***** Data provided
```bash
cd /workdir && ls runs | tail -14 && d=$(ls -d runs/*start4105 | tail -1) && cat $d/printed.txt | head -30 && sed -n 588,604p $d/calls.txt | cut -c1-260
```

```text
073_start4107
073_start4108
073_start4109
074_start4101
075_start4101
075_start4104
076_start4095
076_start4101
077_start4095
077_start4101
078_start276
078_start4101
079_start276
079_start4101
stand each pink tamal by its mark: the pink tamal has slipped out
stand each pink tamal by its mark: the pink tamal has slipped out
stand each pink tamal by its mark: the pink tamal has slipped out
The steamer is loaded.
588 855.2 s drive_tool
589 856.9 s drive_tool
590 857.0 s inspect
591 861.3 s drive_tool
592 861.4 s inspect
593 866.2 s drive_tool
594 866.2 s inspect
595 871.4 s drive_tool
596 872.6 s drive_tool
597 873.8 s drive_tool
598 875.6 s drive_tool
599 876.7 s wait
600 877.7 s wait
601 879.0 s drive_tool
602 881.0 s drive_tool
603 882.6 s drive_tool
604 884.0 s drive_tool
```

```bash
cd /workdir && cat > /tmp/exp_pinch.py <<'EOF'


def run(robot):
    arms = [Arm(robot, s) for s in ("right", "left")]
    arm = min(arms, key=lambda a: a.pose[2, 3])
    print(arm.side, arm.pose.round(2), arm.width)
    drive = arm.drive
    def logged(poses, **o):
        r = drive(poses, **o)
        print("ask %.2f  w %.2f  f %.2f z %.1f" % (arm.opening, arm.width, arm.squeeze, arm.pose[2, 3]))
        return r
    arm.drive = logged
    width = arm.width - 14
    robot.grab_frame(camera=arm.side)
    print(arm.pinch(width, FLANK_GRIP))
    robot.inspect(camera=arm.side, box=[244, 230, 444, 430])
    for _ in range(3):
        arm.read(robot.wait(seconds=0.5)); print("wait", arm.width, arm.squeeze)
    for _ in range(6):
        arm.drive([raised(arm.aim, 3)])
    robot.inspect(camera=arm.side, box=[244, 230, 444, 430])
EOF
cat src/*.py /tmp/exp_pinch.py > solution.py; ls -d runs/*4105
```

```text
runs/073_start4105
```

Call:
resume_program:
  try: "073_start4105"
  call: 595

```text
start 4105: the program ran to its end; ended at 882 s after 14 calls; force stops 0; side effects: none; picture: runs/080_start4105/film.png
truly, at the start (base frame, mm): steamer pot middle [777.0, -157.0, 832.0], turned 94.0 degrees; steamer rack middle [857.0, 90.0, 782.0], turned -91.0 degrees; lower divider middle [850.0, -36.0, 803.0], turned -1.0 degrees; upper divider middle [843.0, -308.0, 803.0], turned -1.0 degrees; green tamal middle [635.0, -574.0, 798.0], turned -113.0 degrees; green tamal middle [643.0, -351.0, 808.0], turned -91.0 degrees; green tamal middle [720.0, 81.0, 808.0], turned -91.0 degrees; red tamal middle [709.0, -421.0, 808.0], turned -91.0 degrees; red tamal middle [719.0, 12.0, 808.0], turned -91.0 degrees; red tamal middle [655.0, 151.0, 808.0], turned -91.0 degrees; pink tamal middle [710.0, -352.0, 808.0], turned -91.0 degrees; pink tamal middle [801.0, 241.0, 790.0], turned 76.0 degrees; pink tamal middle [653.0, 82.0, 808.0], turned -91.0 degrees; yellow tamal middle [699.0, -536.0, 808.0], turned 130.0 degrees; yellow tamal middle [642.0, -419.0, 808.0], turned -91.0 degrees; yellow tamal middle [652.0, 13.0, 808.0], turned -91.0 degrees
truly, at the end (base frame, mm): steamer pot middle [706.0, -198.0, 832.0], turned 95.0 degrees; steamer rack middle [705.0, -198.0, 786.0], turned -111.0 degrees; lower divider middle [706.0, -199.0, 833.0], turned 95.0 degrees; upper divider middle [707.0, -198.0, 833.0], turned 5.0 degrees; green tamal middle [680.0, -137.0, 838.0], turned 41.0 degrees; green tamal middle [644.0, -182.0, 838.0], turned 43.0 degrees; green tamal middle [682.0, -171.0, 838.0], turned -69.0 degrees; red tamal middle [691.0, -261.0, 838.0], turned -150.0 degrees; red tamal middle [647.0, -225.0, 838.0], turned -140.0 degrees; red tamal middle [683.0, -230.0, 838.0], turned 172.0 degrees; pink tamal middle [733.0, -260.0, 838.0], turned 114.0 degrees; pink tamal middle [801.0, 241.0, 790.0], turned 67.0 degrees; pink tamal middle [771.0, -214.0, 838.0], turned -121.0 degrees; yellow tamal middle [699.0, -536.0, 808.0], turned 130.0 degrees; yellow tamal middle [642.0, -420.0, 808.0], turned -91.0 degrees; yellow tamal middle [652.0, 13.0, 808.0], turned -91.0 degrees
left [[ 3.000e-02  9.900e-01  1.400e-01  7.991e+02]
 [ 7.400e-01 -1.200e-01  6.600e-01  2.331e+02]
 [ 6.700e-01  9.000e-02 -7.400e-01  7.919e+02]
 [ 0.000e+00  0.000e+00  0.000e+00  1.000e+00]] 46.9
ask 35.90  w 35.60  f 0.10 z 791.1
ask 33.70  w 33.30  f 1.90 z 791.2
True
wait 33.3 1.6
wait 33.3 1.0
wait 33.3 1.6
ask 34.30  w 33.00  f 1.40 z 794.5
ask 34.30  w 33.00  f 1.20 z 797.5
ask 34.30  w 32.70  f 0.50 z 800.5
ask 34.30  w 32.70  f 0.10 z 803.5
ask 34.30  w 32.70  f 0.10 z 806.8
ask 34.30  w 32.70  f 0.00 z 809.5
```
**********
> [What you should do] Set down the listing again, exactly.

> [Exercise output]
```bash
cd /workdir && ls runs | tail -14 && d=$(ls -d runs/*start4105 | tail -1) && cat $d/printed.txt | head -30 && sed -n 588,604p $d/calls.txt | cut -c1-260
```

```text
073_start4107
073_start4108
073_start4109
074_start4101
075_start4101
075_start4104
076_start4095
076_start4101
077_start4095
077_start4101
078_start276
078_start4101
079_start276
079_start4101
stand each pink tamal by its mark: the pink tamal has slipped out
stand each pink tamal by its mark: the pink tamal has slipped out
stand each pink tamal by its mark: the pink tamal has slipped out
The steamer is loaded.
588 855.2 s drive_tool
589 856.9 s drive_tool
590 857.0 s inspect
591 861.3 s drive_tool
592 861.4 s inspect
593 866.2 s drive_tool
594 866.2 s inspect
595 871.4 s drive_tool
596 872.6 s drive_tool
597 873.8 s drive_tool
598 875.6 s drive_tool
599 876.7 s wait
600 877.7 s wait
601 879.0 s drive_tool
602 881.0 s drive_tool
603 882.6 s drive_tool
604 884.0 s drive_tool
```

```bash
cd /workdir && cat > /tmp/exp_pinch.py <<'EOF'


def run(robot):
    arms = [Arm(robot, s) for s in ("right", "left")]
    arm = min(arms, key=lambda a: a.pose[2, 3])
    print(arm.side, arm.pose.round(2), arm.width)
    drive = arm.drive
    def logged(poses, **o):
        r = drive(poses, **o)
        print("ask %.2f  w %.2f  f %.2f z %.1f" % (arm.opening, arm.width, arm.squeeze, arm.pose[2, 3]))
        return r
    arm.drive = logged
    width = arm.width - 14
    robot.grab_frame(camera=arm.side)
    print(arm.pinch(width, FLANK_GRIP))
    robot.inspect(camera=arm.side, box=[244, 230, 444, 430])
    for _ in range(3):
        arm.read(robot.wait(seconds=0.5)); print("wait", arm.width, arm.squeeze)
    for _ in range(6):
        arm.drive([raised(arm.aim, 3)])
    robot.inspect(camera=arm.side, box=[244, 230, 444, 430])
EOF
cat src/*.py /tmp/exp_pinch.py > solution.py; ls -d runs/*4105
```

```text
runs/073_start4105
```

Call:
resume_program:
  try: "073_start4105"
  call: 595

```text
start 4105: the program ran to its end; ended at 882 s after 14 calls; force stops 0; side effects: none; picture: runs/080_start4105/film.png
truly, at the start (base frame, mm): steamer pot middle [777.0, -157.0, 832.0], turned 94.0 degrees; steamer rack middle [857.0, 90.0, 782.0], turned -91.0 degrees; lower divider middle [850.0, -36.0, 803.0], turned -1.0 degrees; upper divider middle [843.0, -308.0, 803.0], turned -1.0 degrees; green tamal middle [635.0, -574.0, 798.0], turned -113.0 degrees; green tamal middle [643.0, -351.0, 808.0], turned -91.0 degrees; green tamal middle [720.0, 81.0, 808.0], turned -91.0 degrees; red tamal middle [709.0, -421.0, 808.0], turned -91.0 degrees; red tamal middle [719.0, 12.0, 808.0], turned -91.0 degrees; red tamal middle [655.0, 151.0, 808.0], turned -91.0 degrees; pink tamal middle [710.0, -352.0, 808.0], turned -91.0 degrees; pink tamal middle [801.0, 241.0, 790.0], turned 76.0 degrees; pink tamal middle [653.0, 82.0, 808.0], turned -91.0 degrees; yellow tamal middle [699.0, -536.0, 808.0], turned 130.0 degrees; yellow tamal middle [642.0, -419.0, 808.0], turned -91.0 degrees; yellow tamal middle [652.0, 13.0, 808.0], turned -91.0 degrees
truly, at the end (base frame, mm): steamer pot middle [706.0, -198.0, 832.0], turned 95.0 degrees; steamer rack middle [705.0, -198.0, 786.0], turned -111.0 degrees; lower divider middle [706.0, -199.0, 833.0], turned 95.0 degrees; upper divider middle [707.0, -198.0, 833.0], turned 5.0 degrees; green tamal middle [680.0, -137.0, 838.0], turned 41.0 degrees; green tamal middle [644.0, -182.0, 838.0], turned 43.0 degrees; green tamal middle [682.0, -171.0, 838.0], turned -69.0 degrees; red tamal middle [691.0, -261.0, 838.0], turned -150.0 degrees; red tamal middle [647.0, -225.0, 838.0], turned -140.0 degrees; red tamal middle [683.0, -230.0, 838.0], turned 172.0 degrees; pink tamal middle [733.0, -260.0, 838.0], turned 114.0 degrees; pink tamal middle [801.0, 241.0, 790.0], turned 67.0 degrees; pink tamal middle [771.0, -214.0, 838.0], turned -121.0 degrees; yellow tamal middle [699.0, -536.0, 808.0], turned 130.0 degrees; yellow tamal middle [642.0, -420.0, 808.0], turned -91.0 degrees; yellow tamal middle [652.0, 13.0, 808.0], turned -91.0 degrees
left [[ 3.000e-02  9.900e-01  1.400e-01  7.991e+02]
 [ 7.400e-01 -1.200e-01  6.600e-01  2.331e+02]
 [ 6.700e-01  9.000e-02 -7.400e-01  7.919e+02]
 [ 0.000e+00  0.000e+00  0.000e+00  1.000e+00]] 46.9
ask 35.90  w 35.60  f 0.10 z 791.1
ask 33.70  w 33.30  f 1.90 z 791.2
True
wait 33.3 1.6
wait 33.3 1.0
wait 33.3 1.6
ask 34.30  w 33.00  f 1.40 z 794.5
ask 34.30  w 33.00  f 1.20 z 797.5
ask 34.30  w 32.70  f 0.50 z 800.5
ask 34.30  w 32.70  f 0.10 z 803.5
ask 34.30  w 32.70  f 0.10 z 806.8
ask 34.30  w 32.70  f 0.00 z 809.5
```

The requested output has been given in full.